Of course, the theory could simply be plain wrong. "There are so many places one could have turned off in the wrong direction," Penrose concedes. There is no hard evidence yet that the mind is based on a noncomputable process, for example, or even that such a process exists in quantum mechanics or anywhere else in physics. Essentially, what he knows is that the brain, in creating mind, seems to be doing something noncomputable and that the mechanism behind quantum mechanical "choosing" is so suggestively incomplete that it may well also involve noncomputable processes--and that there's a nice overlap between the two that seems to converge at microtubules.

But he does have ideas for confirming at least parts of his theory. His assertion that there is a gap in quantum mechanical theory because it can't account for the process of choosing a single state would be tremendously bolstered if he could come up with a prediction about the process that can't be wrung from conventional theory. If the current theory were complete, it would be able to provide, at least in principle, all predictions that can be made. If he can make a prediction that doesn't come from the theory, then the theory is incomplete. Penrose and other physicists believe that just such a prediction may, in fact, be possible. They have proposed an addition to quantum mechanics that would describe how much time, on average, a given particle in a given environment would last in a quantum mechanical mixture of states before choosing a single state--a question on which conventional theory is mute. "I believe these times could very possibly be measured," he says. "I'm talking to experimentalists about the possibility."

Hameroff, for his part, is trying to come up with a scheme for experimentally determining how microtubules process patterns of signals. To do that, he is trying to design a device with two microscopic prongs: one would introduce a tiny electric jolt at certain points in a microtubule network; the other would detect any jolts that emerged at some other point. Determining where jolts emerge would provide some indication of how microtubules interconnect and direct signal flow as well as how these arrangements change over time. Eventually, Hameroff would like to determine how microtubule signal patterns represent information, the way a computer chip represents information with long series of 1's and 0's. "If we can decode the patterns," he says, "we might be able to connect microtubules to a computer and swap information back and forth."

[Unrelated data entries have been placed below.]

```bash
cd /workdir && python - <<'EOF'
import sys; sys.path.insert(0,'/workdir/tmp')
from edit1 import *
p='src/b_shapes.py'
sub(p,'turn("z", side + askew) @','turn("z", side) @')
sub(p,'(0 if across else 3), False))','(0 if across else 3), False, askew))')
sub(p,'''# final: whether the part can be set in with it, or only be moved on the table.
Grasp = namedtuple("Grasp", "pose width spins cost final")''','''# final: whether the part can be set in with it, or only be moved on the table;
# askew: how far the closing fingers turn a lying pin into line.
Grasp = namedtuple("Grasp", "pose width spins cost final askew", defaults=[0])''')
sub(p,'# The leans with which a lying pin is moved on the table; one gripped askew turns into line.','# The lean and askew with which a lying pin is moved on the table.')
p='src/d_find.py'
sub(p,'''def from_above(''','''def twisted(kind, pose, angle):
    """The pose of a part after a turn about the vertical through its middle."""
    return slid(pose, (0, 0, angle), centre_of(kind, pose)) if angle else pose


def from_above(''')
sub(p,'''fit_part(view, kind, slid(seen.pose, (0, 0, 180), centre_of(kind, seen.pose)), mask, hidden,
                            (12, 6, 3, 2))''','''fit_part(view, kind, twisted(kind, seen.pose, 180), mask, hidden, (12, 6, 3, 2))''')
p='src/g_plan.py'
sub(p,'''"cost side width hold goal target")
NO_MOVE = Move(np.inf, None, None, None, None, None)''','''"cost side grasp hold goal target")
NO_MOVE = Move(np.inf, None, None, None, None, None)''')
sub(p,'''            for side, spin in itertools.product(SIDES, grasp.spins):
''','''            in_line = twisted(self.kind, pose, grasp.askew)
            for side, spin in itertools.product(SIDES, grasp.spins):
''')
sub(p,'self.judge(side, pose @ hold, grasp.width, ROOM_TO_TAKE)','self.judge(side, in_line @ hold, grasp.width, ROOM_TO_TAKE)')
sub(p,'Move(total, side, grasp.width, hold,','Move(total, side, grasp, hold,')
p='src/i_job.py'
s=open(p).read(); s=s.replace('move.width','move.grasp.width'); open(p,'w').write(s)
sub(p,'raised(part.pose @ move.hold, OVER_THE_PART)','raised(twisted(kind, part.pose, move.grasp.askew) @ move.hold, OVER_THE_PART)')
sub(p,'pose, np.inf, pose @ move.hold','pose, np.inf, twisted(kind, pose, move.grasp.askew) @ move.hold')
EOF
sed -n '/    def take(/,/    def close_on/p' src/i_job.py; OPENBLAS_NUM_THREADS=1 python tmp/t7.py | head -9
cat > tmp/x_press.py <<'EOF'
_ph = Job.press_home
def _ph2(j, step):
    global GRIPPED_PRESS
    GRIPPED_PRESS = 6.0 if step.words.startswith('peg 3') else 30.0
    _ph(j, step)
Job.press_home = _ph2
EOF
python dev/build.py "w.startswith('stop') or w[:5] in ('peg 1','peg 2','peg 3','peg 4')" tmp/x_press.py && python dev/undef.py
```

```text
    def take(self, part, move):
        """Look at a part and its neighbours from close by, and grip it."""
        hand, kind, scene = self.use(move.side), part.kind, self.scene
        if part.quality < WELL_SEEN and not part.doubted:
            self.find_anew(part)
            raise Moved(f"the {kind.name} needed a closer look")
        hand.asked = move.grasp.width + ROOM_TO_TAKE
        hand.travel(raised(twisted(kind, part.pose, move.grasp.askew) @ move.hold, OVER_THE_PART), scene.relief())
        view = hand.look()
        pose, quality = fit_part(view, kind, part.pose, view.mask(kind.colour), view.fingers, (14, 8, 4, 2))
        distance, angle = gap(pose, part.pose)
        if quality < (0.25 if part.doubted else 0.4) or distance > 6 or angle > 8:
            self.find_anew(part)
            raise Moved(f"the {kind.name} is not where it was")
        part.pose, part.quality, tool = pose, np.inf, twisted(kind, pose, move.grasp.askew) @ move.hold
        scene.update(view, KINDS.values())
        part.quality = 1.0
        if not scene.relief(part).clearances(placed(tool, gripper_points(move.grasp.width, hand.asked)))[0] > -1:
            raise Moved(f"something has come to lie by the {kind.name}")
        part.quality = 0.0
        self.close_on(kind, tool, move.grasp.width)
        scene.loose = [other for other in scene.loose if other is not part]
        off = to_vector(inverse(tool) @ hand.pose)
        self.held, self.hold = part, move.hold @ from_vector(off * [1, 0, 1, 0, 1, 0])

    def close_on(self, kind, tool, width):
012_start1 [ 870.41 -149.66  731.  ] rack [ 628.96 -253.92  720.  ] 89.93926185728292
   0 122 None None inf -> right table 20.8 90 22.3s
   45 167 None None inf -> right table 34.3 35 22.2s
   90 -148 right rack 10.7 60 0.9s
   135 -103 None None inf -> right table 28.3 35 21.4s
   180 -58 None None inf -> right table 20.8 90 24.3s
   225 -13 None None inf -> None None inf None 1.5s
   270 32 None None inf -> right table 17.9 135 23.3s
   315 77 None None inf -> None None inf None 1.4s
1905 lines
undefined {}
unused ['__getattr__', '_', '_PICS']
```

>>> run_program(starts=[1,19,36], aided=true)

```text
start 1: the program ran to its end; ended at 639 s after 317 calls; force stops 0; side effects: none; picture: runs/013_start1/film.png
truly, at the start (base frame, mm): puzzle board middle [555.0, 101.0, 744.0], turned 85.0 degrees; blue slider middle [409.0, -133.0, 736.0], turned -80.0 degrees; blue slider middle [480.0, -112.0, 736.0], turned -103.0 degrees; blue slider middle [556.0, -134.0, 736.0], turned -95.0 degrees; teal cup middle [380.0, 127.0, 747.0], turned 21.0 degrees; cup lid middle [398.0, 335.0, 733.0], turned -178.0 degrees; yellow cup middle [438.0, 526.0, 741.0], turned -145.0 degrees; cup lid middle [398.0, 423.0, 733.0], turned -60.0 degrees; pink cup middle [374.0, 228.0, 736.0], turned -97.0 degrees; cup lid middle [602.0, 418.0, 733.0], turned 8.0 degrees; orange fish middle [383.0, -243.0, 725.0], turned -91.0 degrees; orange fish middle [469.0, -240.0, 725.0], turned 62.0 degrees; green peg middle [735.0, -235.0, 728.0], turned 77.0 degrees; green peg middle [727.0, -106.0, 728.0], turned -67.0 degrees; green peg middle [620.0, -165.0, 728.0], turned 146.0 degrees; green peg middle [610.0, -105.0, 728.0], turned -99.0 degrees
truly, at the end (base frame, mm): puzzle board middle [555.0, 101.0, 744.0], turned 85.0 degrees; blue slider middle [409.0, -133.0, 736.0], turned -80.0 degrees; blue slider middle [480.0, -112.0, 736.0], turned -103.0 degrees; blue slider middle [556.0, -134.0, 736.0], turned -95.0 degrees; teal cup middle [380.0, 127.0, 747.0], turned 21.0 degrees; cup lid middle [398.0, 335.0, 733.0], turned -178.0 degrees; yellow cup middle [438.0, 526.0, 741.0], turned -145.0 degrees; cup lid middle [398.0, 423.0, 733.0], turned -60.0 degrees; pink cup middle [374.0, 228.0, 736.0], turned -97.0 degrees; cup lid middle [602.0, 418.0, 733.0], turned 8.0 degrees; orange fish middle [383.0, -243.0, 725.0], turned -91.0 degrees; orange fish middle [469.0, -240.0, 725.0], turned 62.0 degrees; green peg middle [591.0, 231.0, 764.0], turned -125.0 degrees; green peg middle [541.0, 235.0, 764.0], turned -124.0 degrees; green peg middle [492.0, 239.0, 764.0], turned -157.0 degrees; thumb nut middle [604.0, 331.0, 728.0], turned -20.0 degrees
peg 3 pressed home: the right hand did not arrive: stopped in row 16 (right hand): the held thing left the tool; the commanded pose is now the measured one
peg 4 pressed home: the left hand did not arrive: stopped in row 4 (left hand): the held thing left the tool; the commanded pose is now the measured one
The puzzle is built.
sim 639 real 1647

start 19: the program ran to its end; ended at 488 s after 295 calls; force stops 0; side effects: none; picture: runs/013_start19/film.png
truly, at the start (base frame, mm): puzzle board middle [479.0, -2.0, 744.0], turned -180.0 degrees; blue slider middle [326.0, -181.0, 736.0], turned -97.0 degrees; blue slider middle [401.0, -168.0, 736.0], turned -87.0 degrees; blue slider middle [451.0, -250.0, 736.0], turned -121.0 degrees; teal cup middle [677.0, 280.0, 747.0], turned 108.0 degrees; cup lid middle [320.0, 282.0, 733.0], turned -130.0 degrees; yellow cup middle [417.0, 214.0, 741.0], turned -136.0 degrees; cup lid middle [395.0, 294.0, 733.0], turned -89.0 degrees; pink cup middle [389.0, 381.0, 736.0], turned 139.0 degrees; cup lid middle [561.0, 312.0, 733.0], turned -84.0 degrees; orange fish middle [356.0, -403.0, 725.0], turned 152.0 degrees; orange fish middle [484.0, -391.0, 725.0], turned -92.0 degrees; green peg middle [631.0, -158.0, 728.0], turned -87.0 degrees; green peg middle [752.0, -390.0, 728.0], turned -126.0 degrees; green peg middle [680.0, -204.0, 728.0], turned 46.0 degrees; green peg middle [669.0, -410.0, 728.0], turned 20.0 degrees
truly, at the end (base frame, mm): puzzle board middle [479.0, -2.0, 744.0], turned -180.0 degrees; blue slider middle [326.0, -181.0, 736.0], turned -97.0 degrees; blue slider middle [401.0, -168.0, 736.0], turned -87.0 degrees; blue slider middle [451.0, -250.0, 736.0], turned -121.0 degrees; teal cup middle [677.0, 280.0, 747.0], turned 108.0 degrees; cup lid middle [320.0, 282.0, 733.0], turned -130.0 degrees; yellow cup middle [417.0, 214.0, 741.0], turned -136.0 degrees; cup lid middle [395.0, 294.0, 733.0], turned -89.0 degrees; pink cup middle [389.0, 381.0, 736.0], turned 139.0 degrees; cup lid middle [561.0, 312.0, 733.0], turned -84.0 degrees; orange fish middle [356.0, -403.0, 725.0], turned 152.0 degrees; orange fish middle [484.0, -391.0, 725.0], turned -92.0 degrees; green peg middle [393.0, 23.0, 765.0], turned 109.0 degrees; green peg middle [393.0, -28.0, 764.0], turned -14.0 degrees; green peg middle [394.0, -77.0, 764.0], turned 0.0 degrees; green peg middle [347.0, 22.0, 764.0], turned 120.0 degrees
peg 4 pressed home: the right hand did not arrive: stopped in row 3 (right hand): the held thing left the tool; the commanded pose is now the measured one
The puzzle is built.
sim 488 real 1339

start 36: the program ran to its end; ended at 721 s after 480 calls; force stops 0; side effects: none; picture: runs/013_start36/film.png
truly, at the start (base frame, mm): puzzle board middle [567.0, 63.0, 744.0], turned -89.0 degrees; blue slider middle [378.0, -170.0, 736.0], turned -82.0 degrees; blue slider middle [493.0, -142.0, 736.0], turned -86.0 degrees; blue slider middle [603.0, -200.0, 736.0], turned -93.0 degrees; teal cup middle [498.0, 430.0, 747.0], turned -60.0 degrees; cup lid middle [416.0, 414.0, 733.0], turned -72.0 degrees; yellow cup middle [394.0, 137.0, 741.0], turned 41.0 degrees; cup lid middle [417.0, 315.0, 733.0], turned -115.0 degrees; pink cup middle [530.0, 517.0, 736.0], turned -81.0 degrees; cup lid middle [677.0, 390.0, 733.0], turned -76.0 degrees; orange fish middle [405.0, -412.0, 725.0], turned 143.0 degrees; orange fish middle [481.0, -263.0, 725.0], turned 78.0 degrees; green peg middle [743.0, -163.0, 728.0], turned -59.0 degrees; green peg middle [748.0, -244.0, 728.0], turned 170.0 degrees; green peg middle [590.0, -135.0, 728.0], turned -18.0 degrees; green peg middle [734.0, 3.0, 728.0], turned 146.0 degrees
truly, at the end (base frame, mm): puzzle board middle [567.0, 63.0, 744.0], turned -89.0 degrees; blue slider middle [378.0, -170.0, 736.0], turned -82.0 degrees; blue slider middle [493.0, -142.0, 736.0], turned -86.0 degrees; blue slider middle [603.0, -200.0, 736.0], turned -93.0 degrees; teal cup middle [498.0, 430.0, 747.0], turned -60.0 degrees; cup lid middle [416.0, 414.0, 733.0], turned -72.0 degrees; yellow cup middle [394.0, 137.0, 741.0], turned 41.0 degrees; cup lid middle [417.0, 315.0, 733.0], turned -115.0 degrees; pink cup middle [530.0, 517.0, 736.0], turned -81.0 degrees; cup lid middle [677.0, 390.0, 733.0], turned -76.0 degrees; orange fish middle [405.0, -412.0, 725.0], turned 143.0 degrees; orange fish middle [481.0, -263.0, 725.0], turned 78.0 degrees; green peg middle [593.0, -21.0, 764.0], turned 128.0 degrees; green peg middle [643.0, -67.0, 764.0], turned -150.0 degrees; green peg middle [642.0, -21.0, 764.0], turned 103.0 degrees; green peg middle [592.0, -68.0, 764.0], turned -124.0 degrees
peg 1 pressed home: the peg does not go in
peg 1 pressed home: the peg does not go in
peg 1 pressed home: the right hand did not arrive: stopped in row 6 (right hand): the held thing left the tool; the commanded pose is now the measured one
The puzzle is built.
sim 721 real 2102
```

But even in the absence of experimental evidence, Penrose has a very good feeling about the theory. "It's the old Sherlock Holmes argument," he says. "After you've eliminated the impossible, whatever remains, no matter how improbable, is the truth. I'm 90 percent sure these ideas are basically correct." After a moment of thought, he adds: "Well, maybe 80 percent. The Sherlock Holmes argument can be a dangerous one."

The quantum consciousness model, as an exquisite bonus, could in principle help lead the way to a new theory of physics that could repair a serious hole (to some) in quantum mechanics. Penrose believes such a theory will come to light sooner or later, whether or not he is right about consciousness--but it could happen sooner if the model proves correct.

What a great practical joke nature will have played on us if all the thinking that has gone into uncovering the ultimate laws of the universe turns out to reveal that one of the biggest clues was woven all along into the very fabric of thought itself.